AP-iNET is a computational prediction system for host-pathogen protein-protein interactions in the Arabidopsis-Pseudomonas model system. This webtool allows users to input host and pathogen protein sequences to predict whether they are interacting within a host-pathogen network.

Protein-protein interactions (PPIs) play a crucial role in host-pathogen interactions and pathogenesis and maintaining infection. Successful prediction of PPIs for a well-studied host-pathogen system will lead to better understanding of mechanisms of pathogenesis on a genome-wide scale.

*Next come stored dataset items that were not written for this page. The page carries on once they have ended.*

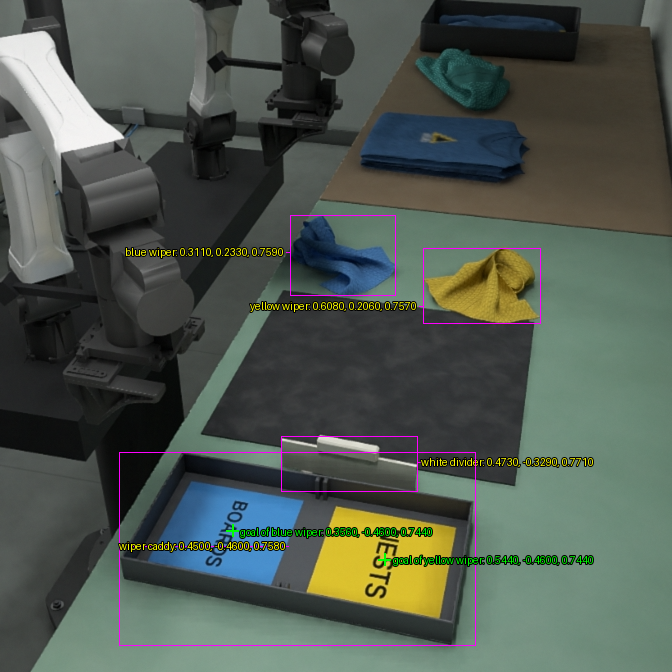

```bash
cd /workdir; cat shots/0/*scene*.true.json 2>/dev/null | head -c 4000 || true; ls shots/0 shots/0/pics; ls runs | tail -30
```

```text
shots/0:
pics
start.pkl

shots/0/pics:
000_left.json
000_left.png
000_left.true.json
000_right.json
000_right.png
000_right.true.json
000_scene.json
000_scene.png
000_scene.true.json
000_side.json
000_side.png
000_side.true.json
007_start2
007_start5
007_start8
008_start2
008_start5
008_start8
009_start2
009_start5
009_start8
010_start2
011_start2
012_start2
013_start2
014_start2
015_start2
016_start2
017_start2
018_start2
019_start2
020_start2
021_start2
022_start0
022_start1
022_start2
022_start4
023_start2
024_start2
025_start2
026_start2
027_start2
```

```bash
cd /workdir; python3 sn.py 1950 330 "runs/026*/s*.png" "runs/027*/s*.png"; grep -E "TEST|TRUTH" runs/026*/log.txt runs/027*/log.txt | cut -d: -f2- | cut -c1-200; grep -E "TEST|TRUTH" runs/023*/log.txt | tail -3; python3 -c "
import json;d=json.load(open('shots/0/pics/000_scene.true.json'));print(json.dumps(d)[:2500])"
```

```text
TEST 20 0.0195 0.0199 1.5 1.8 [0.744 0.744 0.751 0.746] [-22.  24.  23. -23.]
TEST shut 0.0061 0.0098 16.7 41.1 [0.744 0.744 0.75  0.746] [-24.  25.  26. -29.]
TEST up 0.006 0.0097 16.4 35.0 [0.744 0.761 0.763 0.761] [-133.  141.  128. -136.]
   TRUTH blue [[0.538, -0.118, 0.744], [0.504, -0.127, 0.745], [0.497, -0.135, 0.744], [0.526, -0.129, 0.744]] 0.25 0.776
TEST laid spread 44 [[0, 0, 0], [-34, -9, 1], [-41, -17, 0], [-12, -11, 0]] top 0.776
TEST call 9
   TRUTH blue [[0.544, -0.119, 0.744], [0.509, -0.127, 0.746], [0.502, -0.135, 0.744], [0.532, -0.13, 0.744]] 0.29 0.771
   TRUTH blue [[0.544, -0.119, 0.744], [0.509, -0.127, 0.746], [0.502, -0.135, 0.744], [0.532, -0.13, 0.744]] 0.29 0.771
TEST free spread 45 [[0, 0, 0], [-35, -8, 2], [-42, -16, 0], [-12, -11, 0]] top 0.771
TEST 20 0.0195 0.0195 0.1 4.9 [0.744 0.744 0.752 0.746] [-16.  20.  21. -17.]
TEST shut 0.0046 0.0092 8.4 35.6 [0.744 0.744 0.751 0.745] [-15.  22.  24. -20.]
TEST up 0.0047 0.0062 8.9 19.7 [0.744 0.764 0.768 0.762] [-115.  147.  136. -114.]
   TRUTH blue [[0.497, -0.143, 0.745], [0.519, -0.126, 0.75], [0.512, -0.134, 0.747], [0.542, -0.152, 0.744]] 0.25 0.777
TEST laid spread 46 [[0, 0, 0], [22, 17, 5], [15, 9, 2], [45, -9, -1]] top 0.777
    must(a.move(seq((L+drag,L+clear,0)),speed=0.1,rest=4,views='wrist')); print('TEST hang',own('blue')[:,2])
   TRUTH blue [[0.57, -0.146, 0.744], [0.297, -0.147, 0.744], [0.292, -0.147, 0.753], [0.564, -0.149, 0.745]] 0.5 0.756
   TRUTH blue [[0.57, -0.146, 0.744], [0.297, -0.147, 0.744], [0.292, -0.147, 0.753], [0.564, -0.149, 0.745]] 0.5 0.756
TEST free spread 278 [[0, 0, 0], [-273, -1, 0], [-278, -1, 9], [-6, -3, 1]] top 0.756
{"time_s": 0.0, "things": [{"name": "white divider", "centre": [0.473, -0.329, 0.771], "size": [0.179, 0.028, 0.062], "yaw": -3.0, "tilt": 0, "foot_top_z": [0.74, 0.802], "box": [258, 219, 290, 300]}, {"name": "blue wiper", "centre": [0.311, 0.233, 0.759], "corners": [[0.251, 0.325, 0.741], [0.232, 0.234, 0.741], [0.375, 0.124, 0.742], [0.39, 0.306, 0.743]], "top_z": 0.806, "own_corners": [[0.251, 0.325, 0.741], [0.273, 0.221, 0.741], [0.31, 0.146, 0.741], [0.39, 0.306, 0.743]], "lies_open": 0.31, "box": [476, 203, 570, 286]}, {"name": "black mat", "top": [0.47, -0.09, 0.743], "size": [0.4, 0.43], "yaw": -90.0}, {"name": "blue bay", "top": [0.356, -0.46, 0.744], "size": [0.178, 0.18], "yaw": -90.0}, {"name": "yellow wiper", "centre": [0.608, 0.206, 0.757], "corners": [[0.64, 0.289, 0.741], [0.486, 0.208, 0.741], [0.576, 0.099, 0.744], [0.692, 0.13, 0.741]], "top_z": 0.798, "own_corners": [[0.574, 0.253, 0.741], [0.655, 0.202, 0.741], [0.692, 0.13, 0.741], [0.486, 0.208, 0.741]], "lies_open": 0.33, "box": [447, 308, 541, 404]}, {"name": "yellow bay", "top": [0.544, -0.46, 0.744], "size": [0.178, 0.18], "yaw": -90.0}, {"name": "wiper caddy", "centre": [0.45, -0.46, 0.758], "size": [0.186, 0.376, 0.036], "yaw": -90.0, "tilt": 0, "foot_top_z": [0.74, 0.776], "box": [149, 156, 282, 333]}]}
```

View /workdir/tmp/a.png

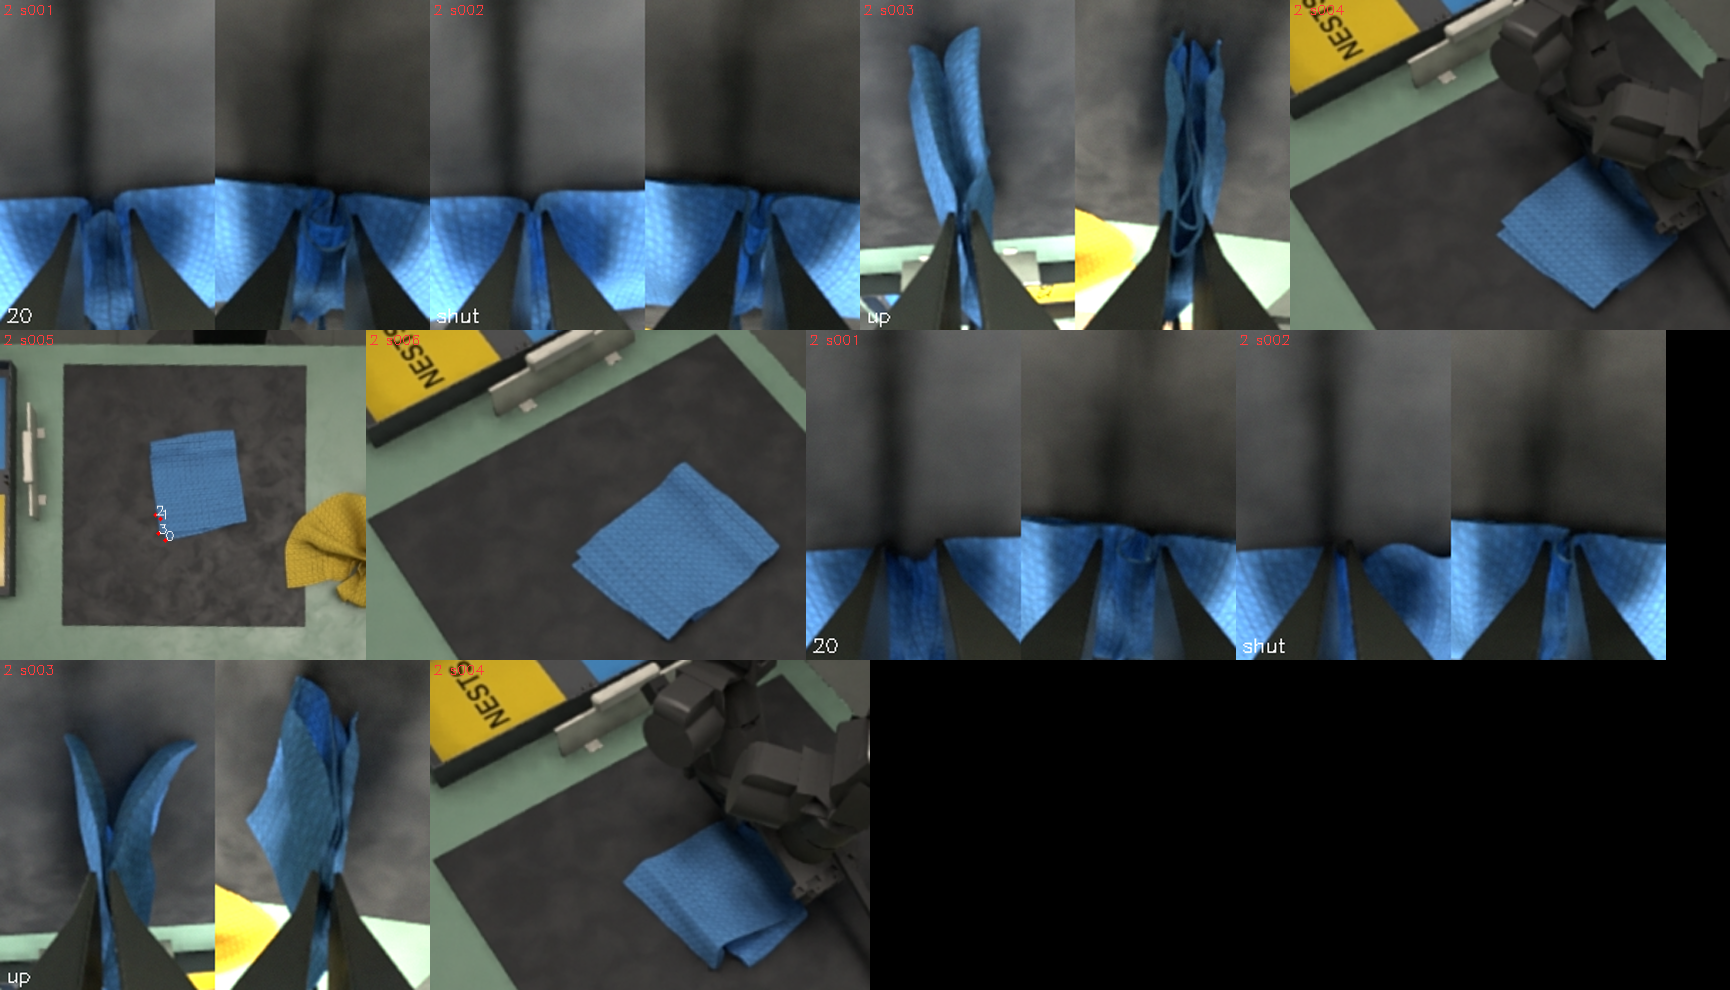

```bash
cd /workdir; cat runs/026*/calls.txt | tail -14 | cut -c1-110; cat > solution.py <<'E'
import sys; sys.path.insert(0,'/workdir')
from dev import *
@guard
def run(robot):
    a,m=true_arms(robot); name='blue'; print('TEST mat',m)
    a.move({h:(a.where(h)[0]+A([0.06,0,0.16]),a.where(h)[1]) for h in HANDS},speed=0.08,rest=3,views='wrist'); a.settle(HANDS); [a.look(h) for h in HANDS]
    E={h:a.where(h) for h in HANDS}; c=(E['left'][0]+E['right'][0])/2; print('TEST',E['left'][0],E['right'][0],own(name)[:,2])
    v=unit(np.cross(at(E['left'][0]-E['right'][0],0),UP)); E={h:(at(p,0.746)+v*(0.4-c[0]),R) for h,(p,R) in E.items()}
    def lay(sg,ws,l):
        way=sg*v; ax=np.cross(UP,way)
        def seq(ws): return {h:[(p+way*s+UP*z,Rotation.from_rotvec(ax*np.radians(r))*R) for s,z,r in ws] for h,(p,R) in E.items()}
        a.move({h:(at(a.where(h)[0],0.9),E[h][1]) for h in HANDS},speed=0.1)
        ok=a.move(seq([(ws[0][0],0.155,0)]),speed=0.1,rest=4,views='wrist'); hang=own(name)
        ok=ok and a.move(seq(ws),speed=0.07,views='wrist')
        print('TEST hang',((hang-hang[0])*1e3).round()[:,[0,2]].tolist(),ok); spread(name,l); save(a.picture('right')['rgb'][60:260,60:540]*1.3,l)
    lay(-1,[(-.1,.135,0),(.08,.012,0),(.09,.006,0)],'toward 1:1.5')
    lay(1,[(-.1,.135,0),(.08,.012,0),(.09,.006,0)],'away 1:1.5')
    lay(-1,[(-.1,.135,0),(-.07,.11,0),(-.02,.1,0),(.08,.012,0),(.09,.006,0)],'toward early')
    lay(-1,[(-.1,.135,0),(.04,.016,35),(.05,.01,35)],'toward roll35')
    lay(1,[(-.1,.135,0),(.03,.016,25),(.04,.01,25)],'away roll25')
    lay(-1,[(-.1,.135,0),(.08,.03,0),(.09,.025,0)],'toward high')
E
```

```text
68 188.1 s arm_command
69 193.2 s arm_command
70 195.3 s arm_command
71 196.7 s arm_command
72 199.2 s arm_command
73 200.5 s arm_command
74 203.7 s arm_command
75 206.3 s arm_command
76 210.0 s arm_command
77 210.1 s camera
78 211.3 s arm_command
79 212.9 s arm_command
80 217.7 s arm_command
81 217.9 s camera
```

Several support vector machine(SVM) models is developed using experimentally proved Arabidopsis – Pseudomonas PPIs from different well curated host-pathogen interaction (HPI) databases.These models are based on Amino acid composition (AAC), Dipeptide composition (DIPEP), Conjoint Triad composition (CT) and Composition-Transtion-Distribuition (CTD) features. The SVM models are validated through a five-fold traing dataset and independent dataset. User has a choice to use individual descriptors or in a combination for prediction of the host-pathogen interactions. A homology based model also developed to assess the predictions in Arabidopsis - Pseudomonas system in genome wide. More information about these models can be found on the Help page.

There are three options for interaction prediction: “Host Only”, “Pathogen Only” or “Host and Pathogen”. User can submit the protein sequences in FASTA format by either uploading file or through a text box. After the prediction model selected and sequences uploaded, the submitted sequences are tested against trained files of the selected model. If both host and pathogen sequences are inputted, all possible combination of host-pathogen sequence pairs will be created and tested against the trained SVM model. After the prediction is complete, the prediction results will be displayed in a table of all posible pairs with their svm scores and the reamrk of interacting or non-interacting. The output can also be downloaded in various fourmats (CSV,XML,TSV) and the network of interaction can be viewed through "View Cytoscape".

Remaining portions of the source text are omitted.